En application de l’article 700 du code de procédure civile, la SA MAAF Assurances, partie tenue aux dépens, sera par ailleurs condamnée à payer à [Y] [U], représentée par Mme [D] [V], la somme de 1 500 euros au titre des frais irrépétibles.
Les frais d’exécution seront supportés par la SA MAAF Assurances en application de l’article L. 111-8 du code des procédures civiles d’exécution.
Les émoluments visés au n°129 du tableau 3-1 de l’article A. 444-32 demeureront à la charge du créancier en application de l’article A. 444-55 du code de commerce.
Compatible avec la nature de l’affaire, et nécessaire compte tenu de l’ancienneté du dommage, l’exécution provisoire, qui assortit par principe les décisions de première instance en application de l’article 514 du code de procédure civile, ne sera pas écartée.

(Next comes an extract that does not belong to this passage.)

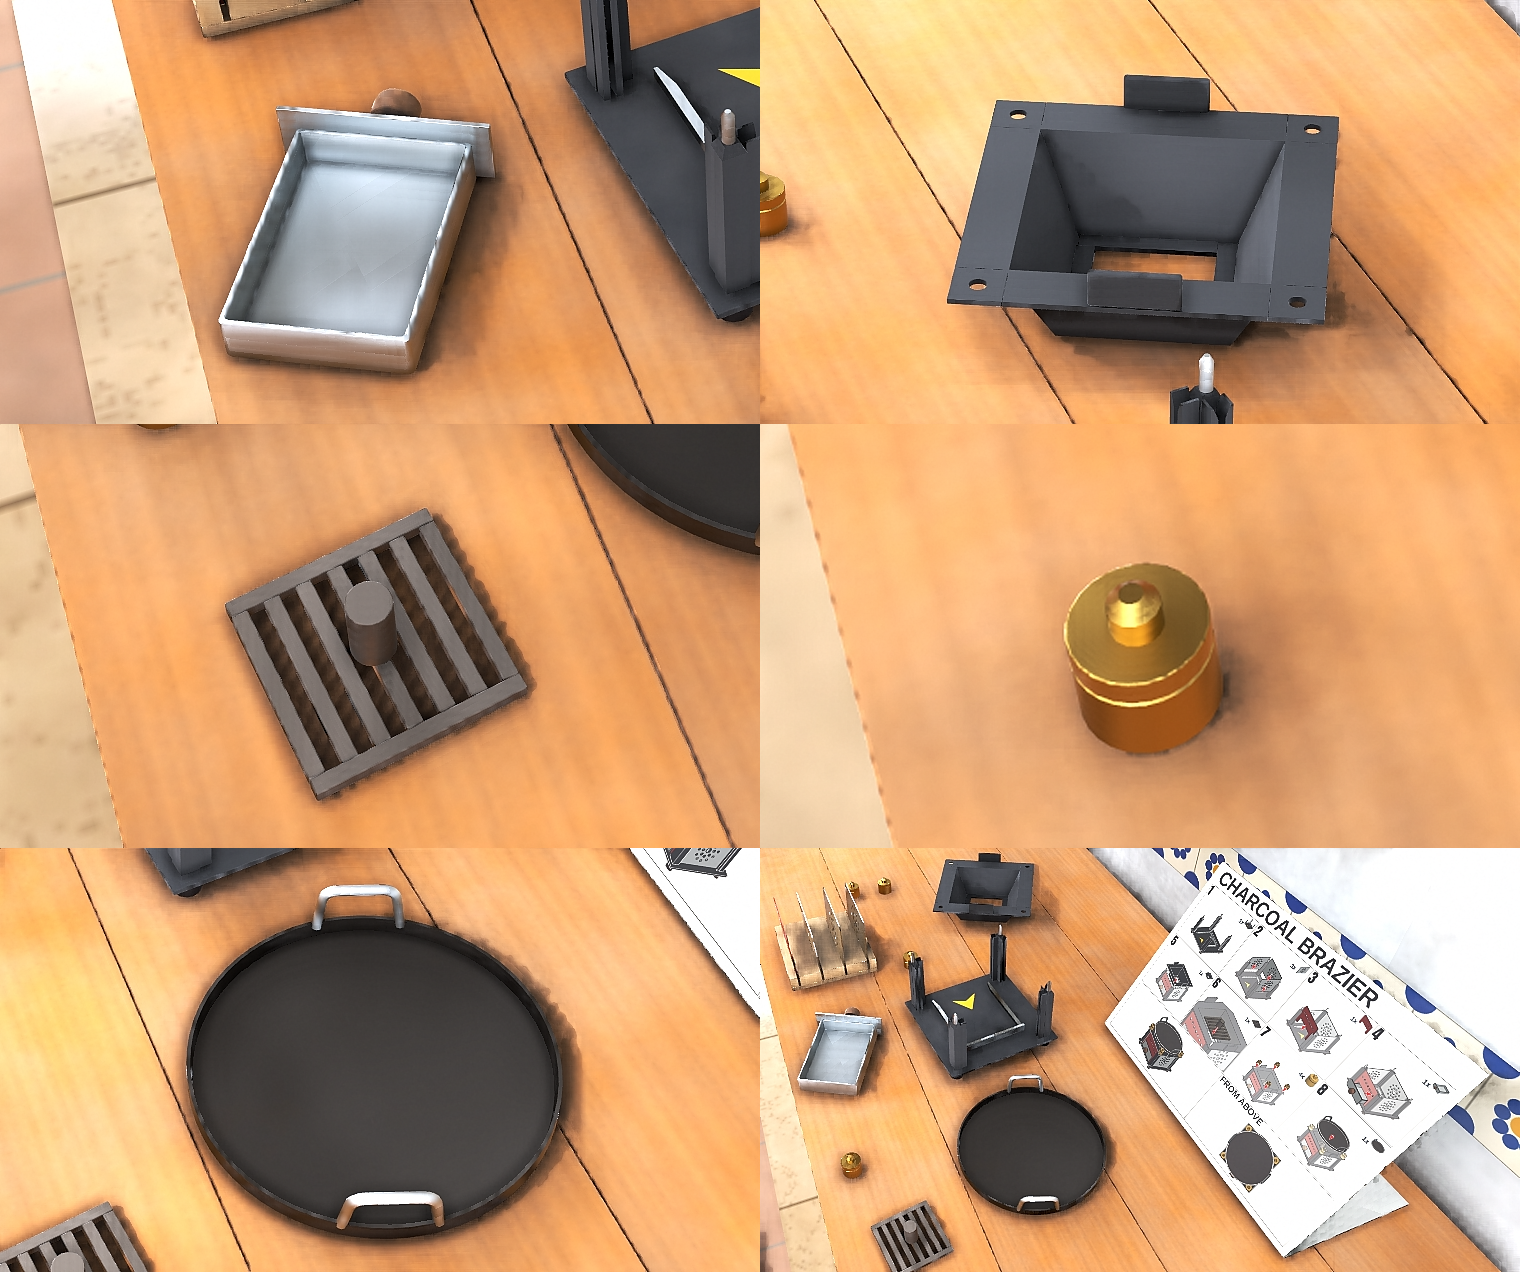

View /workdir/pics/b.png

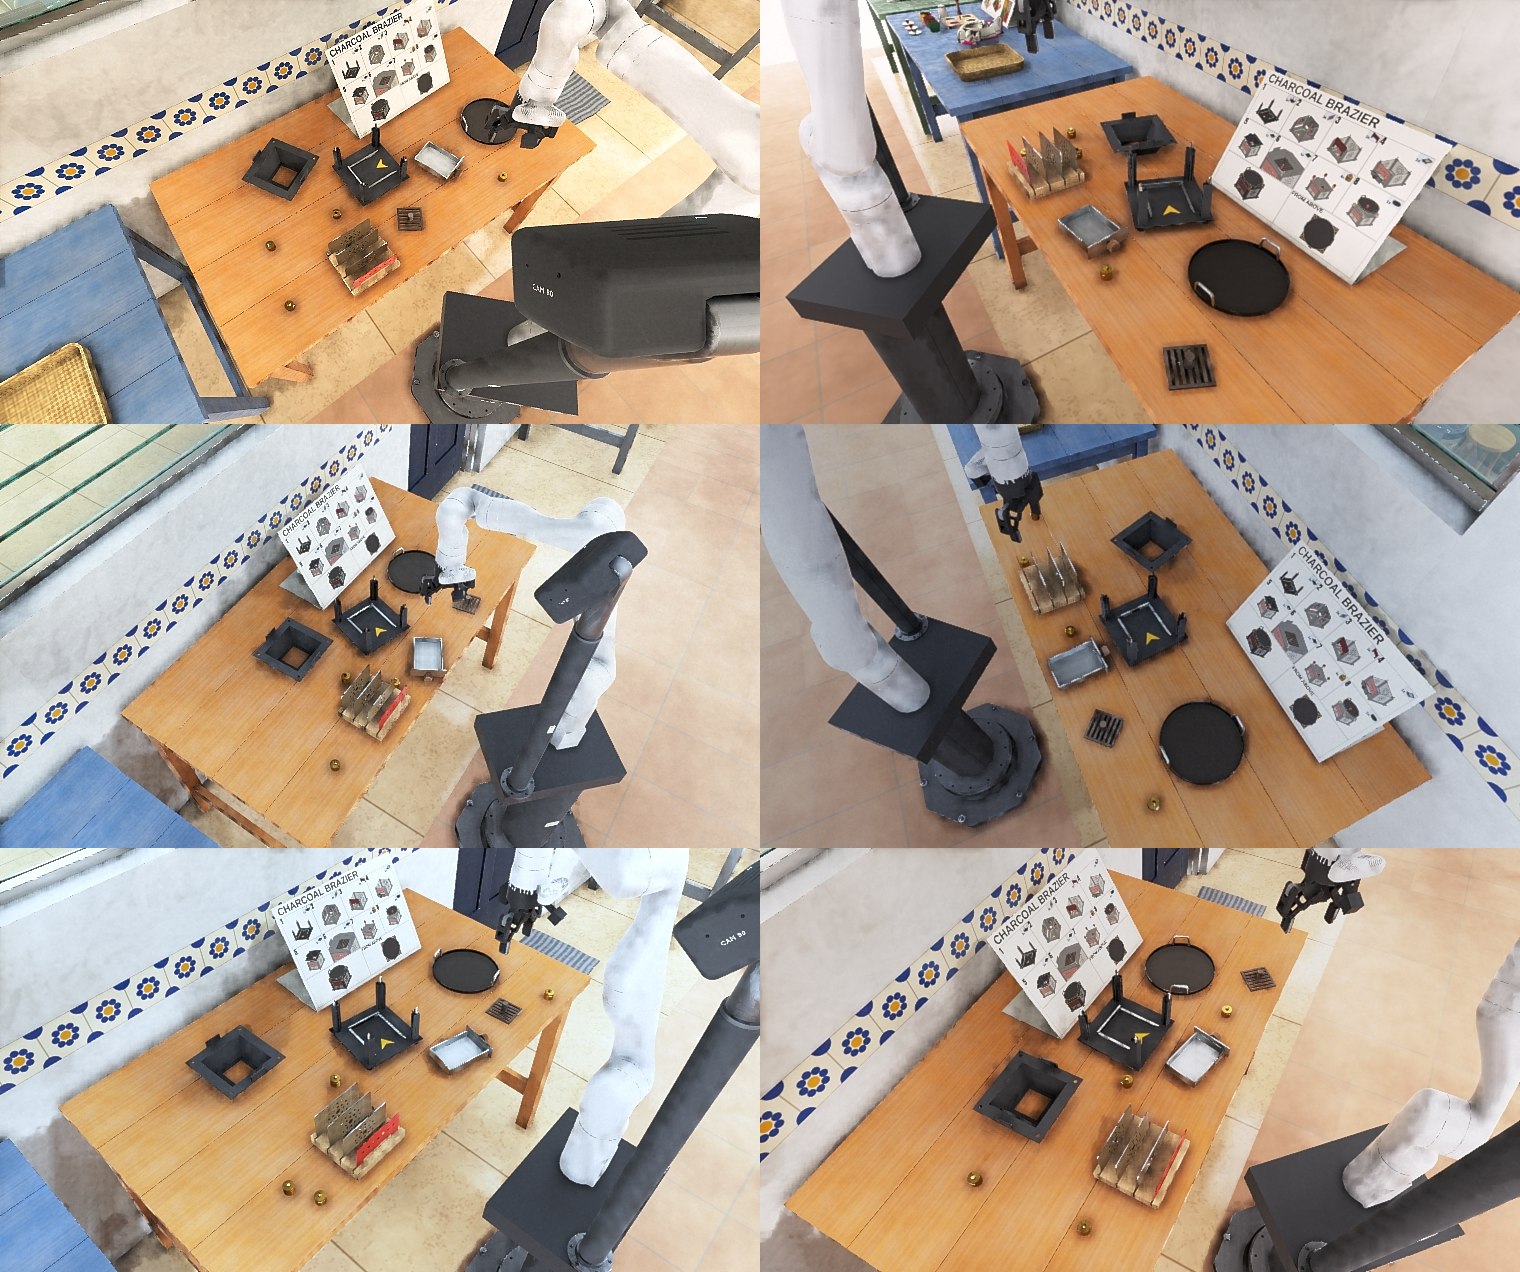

La CPAM étant partie à l’instance, régulièrement assignée, il n’est pas nécessaire de lui déclarer la présente décision commune et opposable, ce qui est déjà le cas.
PAR CES MOTIFS
Le tribunal, statuant par mise à disposition au greffe, par jugement réputé contradictoire, rendu en premier ressort,
Evalue le préjudice corporel de [Y] [U], hors débours de la CPAM, ainsi qu’il suit :
— frais d’assistance à expertise 2 460,00 euros
— frais d’assistance par tierce personne 704,00 euros
— déficit fonctionnel temporaire 3 782,50 euros
— souffrances endurées 10 000,00 euros
— préjudice esthétique temporaire 600,00 euros
— déficit fonctionnel permanent 19 800,00 euros
— préjudice esthétique permanent 1 000,00 euros
TOTAL 38 346,50 euros
PROVISION A DEDUIRE 3 000,00 euros
RESTANT DÛ 34 346,50 euros
EN CONSÉQUENCE :
Condamne la SA MAAF Assurances à payer à [Y] [U], représentée par Mme [D] [V], en deniers ou quittances, la somme totale de 34 346,50 euros en réparation de son préjudice corporel consécutif à l’accident de la circulation du 26 juillet 2019, déduction faite de la provision amiable,
DIT que cette condamnation portera intérêts au taux légal à compter de ce jour et que les intérêts échus, dus au moins pour une année entière, produiront intérêts,
Condamne la SA MAAF Assurances à payer à [Y] [U], représentée par Mme [D] [V], la somme de 1 500 euros au titre des frais irrépétibles,
Condamne la SA MAAF Assurances aux entiers dépens, avec distraction au profit de Me Pierre Conte,
Déboute les parties du surplus de leurs demandes,
Dit que les frais d’exécution seront supportés par la SA MAAF Assurances et que les émoluments visés au n°129 du tableau 3-1 de l’article A. 444-32 demeureront à la charge du créancier,
Dit n’y avoir lieu à écarter l’exécution provisoire.
AINSI JUGE ET PRONONCE PAR MISE A DISPOSITION AU GREFFE DE LA DEUXIÈME CHAMBRE DU TRIBUNAL JUDICIAIRE DE MARSEILLE LE 24 NOVEMBRE 2025.